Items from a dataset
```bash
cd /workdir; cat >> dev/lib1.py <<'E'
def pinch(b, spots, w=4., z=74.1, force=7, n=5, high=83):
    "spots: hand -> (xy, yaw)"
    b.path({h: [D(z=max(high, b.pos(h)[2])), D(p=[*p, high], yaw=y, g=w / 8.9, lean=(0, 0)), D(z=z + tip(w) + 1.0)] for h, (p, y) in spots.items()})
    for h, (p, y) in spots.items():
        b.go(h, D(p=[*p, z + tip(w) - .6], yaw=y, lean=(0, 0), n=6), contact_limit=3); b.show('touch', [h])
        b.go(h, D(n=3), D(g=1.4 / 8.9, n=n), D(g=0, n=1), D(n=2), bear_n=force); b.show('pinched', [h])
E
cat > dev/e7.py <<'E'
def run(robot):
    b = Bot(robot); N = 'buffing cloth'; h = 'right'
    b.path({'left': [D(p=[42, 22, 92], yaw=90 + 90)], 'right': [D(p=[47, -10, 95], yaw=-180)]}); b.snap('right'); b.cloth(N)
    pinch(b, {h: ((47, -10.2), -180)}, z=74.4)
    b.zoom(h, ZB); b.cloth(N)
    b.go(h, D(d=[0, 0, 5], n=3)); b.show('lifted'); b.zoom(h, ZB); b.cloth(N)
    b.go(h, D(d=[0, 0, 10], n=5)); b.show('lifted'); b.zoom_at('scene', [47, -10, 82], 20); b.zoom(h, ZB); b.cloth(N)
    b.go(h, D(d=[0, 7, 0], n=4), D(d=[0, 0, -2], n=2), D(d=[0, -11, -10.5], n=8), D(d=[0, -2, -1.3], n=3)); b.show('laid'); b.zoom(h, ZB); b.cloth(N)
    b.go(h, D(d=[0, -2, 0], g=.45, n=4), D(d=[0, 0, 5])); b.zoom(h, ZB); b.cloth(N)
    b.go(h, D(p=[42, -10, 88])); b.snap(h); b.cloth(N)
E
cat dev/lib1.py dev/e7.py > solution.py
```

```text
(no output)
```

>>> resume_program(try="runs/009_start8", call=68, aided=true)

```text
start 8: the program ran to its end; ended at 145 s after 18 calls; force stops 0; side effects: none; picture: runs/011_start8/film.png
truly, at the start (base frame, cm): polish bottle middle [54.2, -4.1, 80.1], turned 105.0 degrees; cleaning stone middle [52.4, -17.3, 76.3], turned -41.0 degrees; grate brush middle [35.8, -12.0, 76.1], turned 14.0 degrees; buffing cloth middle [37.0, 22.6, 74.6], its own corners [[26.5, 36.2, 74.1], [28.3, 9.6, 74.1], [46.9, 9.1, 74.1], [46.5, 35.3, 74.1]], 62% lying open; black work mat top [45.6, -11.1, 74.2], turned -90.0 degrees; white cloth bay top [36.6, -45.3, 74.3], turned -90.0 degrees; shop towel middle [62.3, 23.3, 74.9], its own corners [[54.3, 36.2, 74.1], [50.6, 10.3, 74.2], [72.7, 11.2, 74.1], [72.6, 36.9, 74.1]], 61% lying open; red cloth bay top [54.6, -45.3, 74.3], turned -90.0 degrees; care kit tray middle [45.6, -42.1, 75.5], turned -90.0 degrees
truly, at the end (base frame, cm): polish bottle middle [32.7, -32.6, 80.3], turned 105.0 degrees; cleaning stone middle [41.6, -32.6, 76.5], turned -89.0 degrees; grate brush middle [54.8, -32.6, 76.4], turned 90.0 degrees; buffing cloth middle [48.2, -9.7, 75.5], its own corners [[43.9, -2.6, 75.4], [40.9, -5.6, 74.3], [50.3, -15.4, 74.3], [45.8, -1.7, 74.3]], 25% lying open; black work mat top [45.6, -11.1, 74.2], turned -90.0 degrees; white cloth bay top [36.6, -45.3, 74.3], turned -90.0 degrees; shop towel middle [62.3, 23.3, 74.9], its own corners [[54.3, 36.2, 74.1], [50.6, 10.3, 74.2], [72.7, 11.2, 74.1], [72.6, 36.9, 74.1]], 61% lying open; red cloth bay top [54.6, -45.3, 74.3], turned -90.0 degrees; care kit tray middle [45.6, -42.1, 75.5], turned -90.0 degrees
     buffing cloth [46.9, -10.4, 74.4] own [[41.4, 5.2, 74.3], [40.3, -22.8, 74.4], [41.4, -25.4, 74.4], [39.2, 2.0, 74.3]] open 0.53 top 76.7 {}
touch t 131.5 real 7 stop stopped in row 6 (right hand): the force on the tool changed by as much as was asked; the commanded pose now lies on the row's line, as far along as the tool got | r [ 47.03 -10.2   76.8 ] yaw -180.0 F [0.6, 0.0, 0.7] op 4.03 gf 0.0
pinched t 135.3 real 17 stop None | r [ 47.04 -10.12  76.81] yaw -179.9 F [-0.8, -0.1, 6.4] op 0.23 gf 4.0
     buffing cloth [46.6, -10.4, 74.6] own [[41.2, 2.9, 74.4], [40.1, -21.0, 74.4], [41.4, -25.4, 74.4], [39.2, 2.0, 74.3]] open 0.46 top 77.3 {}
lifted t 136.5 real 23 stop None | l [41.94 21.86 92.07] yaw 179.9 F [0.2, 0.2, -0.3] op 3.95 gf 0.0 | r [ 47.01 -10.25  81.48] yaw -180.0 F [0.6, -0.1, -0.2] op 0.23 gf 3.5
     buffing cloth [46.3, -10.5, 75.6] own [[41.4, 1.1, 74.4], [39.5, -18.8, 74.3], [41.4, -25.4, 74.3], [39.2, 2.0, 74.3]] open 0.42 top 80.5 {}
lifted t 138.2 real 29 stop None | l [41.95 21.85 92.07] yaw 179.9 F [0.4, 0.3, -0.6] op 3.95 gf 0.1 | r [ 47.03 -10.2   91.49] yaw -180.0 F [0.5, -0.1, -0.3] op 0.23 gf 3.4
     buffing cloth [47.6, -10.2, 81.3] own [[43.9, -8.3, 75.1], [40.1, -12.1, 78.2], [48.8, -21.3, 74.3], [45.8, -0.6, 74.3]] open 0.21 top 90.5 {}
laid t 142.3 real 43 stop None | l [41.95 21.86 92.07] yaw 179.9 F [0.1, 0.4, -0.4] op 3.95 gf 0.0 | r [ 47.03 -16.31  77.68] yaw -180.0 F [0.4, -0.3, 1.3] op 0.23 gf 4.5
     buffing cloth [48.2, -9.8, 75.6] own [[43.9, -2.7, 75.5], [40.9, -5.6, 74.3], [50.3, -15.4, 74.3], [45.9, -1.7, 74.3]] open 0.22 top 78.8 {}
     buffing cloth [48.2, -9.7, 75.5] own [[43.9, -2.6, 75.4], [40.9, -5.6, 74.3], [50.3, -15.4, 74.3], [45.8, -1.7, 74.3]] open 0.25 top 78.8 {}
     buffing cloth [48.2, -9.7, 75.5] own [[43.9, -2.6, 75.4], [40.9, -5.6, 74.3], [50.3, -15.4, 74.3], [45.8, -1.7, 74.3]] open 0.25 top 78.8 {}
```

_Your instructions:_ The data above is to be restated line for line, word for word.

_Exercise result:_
```bash
cd /workdir; cat >> dev/lib1.py <<'E'
def pinch(b, spots, w=4., z=74.1, force=7, n=5, high=83):
    "spots: hand -> (xy, yaw)"
    b.path({h: [D(z=max(high, b.pos(h)[2])), D(p=[*p, high], yaw=y, g=w / 8.9, lean=(0, 0)), D(z=z + tip(w) + 1.0)] for h, (p, y) in spots.items()})
    for h, (p, y) in spots.items():
        b.go(h, D(p=[*p, z + tip(w) - .6], yaw=y, lean=(0, 0), n=6), contact_limit=3); b.show('touch', [h])
        b.go(h, D(n=3), D(g=1.4 / 8.9, n=n), D(g=0, n=1), D(n=2), bear_n=force); b.show('pinched', [h])
E
cat > dev/e7.py <<'E'
def run(robot):
    b = Bot(robot); N = 'buffing cloth'; h = 'right'
    b.path({'left': [D(p=[42, 22, 92], yaw=90 + 90)], 'right': [D(p=[47, -10, 95], yaw=-180)]}); b.snap('right'); b.cloth(N)
    pinch(b, {h: ((47, -10.2), -180)}, z=74.4)
    b.zoom(h, ZB); b.cloth(N)
    b.go(h, D(d=[0, 0, 5], n=3)); b.show('lifted'); b.zoom(h, ZB); b.cloth(N)
    b.go(h, D(d=[0, 0, 10], n=5)); b.show('lifted'); b.zoom_at('scene', [47, -10, 82], 20); b.zoom(h, ZB); b.cloth(N)
    b.go(h, D(d=[0, 7, 0], n=4), D(d=[0, 0, -2], n=2), D(d=[0, -11, -10.5], n=8), D(d=[0, -2, -1.3], n=3)); b.show('laid'); b.zoom(h, ZB); b.cloth(N)
    b.go(h, D(d=[0, -2, 0], g=.45, n=4), D(d=[0, 0, 5])); b.zoom(h, ZB); b.cloth(N)
    b.go(h, D(p=[42, -10, 88])); b.snap(h); b.cloth(N)
E
cat dev/lib1.py dev/e7.py > solution.py
```

```text
(no output)
```

>>> resume_program(try="runs/009_start8", call=68, aided=true)

```text
start 8: the program ran to its end; ended at 145 s after 18 calls; force stops 0; side effects: none; picture: runs/011_start8/film.png
truly, at the start (base frame, cm): polish bottle middle [54.2, -4.1, 80.1], turned 105.0 degrees; cleaning stone middle [52.4, -17.3, 76.3], turned -41.0 degrees; grate brush middle [35.8, -12.0, 76.1], turned 14.0 degrees; buffing cloth middle [37.0, 22.6, 74.6], its own corners [[26.5, 36.2, 74.1], [28.3, 9.6, 74.1], [46.9, 9.1, 74.1], [46.5, 35.3, 74.1]], 62% lying open; black work mat top [45.6, -11.1, 74.2], turned -90.0 degrees; white cloth bay top [36.6, -45.3, 74.3], turned -90.0 degrees; shop towel middle [62.3, 23.3, 74.9], its own corners [[54.3, 36.2, 74.1], [50.6, 10.3, 74.2], [72.7, 11.2, 74.1], [72.6, 36.9, 74.1]], 61% lying open; red cloth bay top [54.6, -45.3, 74.3], turned -90.0 degrees; care kit tray middle [45.6, -42.1, 75.5], turned -90.0 degrees
truly, at the end (base frame, cm): polish bottle middle [32.7, -32.6, 80.3], turned 105.0 degrees; cleaning stone middle [41.6, -32.6, 76.5], turned -89.0 degrees; grate brush middle [54.8, -32.6, 76.4], turned 90.0 degrees; buffing cloth middle [48.2, -9.7, 75.5], its own corners [[43.9, -2.6, 75.4], [40.9, -5.6, 74.3], [50.3, -15.4, 74.3], [45.8, -1.7, 74.3]], 25% lying open; black work mat top [45.6, -11.1, 74.2], turned -90.0 degrees; white cloth bay top [36.6, -45.3, 74.3], turned -90.0 degrees; shop towel middle [62.3, 23.3, 74.9], its own corners [[54.3, 36.2, 74.1], [50.6, 10.3, 74.2], [72.7, 11.2, 74.1], [72.6, 36.9, 74.1]], 61% lying open; red cloth bay top [54.6, -45.3, 74.3], turned -90.0 degrees; care kit tray middle [45.6, -42.1, 75.5], turned -90.0 degrees
     buffing cloth [46.9, -10.4, 74.4] own [[41.4, 5.2, 74.3], [40.3, -22.8, 74.4], [41.4, -25.4, 74.4], [39.2, 2.0, 74.3]] open 0.53 top 76.7 {}
touch t 131.5 real 7 stop stopped in row 6 (right hand): the force on the tool changed by as much as was asked; the commanded pose now lies on the row's line, as far along as the tool got | r [ 47.03 -10.2   76.8 ] yaw -180.0 F [0.6, 0.0, 0.7] op 4.03 gf 0.0
pinched t 135.3 real 17 stop None | r [ 47.04 -10.12  76.81] yaw -179.9 F [-0.8, -0.1, 6.4] op 0.23 gf 4.0
     buffing cloth [46.6, -10.4, 74.6] own [[41.2, 2.9, 74.4], [40.1, -21.0, 74.4], [41.4, -25.4, 74.4], [39.2, 2.0, 74.3]] open 0.46 top 77.3 {}
lifted t 136.5 real 23 stop None | l [41.94 21.86 92.07] yaw 179.9 F [0.2, 0.2, -0.3] op 3.95 gf 0.0 | r [ 47.01 -10.25  81.48] yaw -180.0 F [0.6, -0.1, -0.2] op 0.23 gf 3.5
     buffing cloth [46.3, -10.5, 75.6] own [[41.4, 1.1, 74.4], [39.5, -18.8, 74.3], [41.4, -25.4, 74.3], [39.2, 2.0, 74.3]] open 0.42 top 80.5 {}
lifted t 138.2 real 29 stop None | l [41.95 21.85 92.07] yaw 179.9 F [0.4, 0.3, -0.6] op 3.95 gf 0.1 | r [ 47.03 -10.2   91.49] yaw -180.0 F [0.5, -0.1, -0.3] op 0.23 gf 3.4
     buffing cloth [47.6, -10.2, 81.3] own [[43.9, -8.3, 75.1], [40.1, -12.1, 78.2], [48.8, -21.3, 74.3], [45.8, -0.6, 74.3]] open 0.21 top 90.5 {}
laid t 142.3 real 43 stop None | l [41.95 21.86 92.07] yaw 179.9 F [0.1, 0.4, -0.4] op 3.95 gf 0.0 | r [ 47.03 -16.31  77.68] yaw -180.0 F [0.4, -0.3, 1.3] op 0.23 gf 4.5
     buffing cloth [48.2, -9.8, 75.6] own [[43.9, -2.7, 75.5], [40.9, -5.6, 74.3], [50.3, -15.4, 74.3], [45.9, -1.7, 74.3]] open 0.22 top 78.8 {}
     buffing cloth [48.2, -9.7, 75.5] own [[43.9, -2.6, 75.4], [40.9, -5.6, 74.3], [50.3, -15.4, 74.3], [45.8, -1.7, 74.3]] open 0.25 top 78.8 {}
     buffing cloth [48.2, -9.7, 75.5] own [[43.9, -2.6, 75.4], [40.9, -5.6, 74.3], [50.3, -15.4, 74.3], [45.8, -1.7, 74.3]] open 0.25 top 78.8 {}
```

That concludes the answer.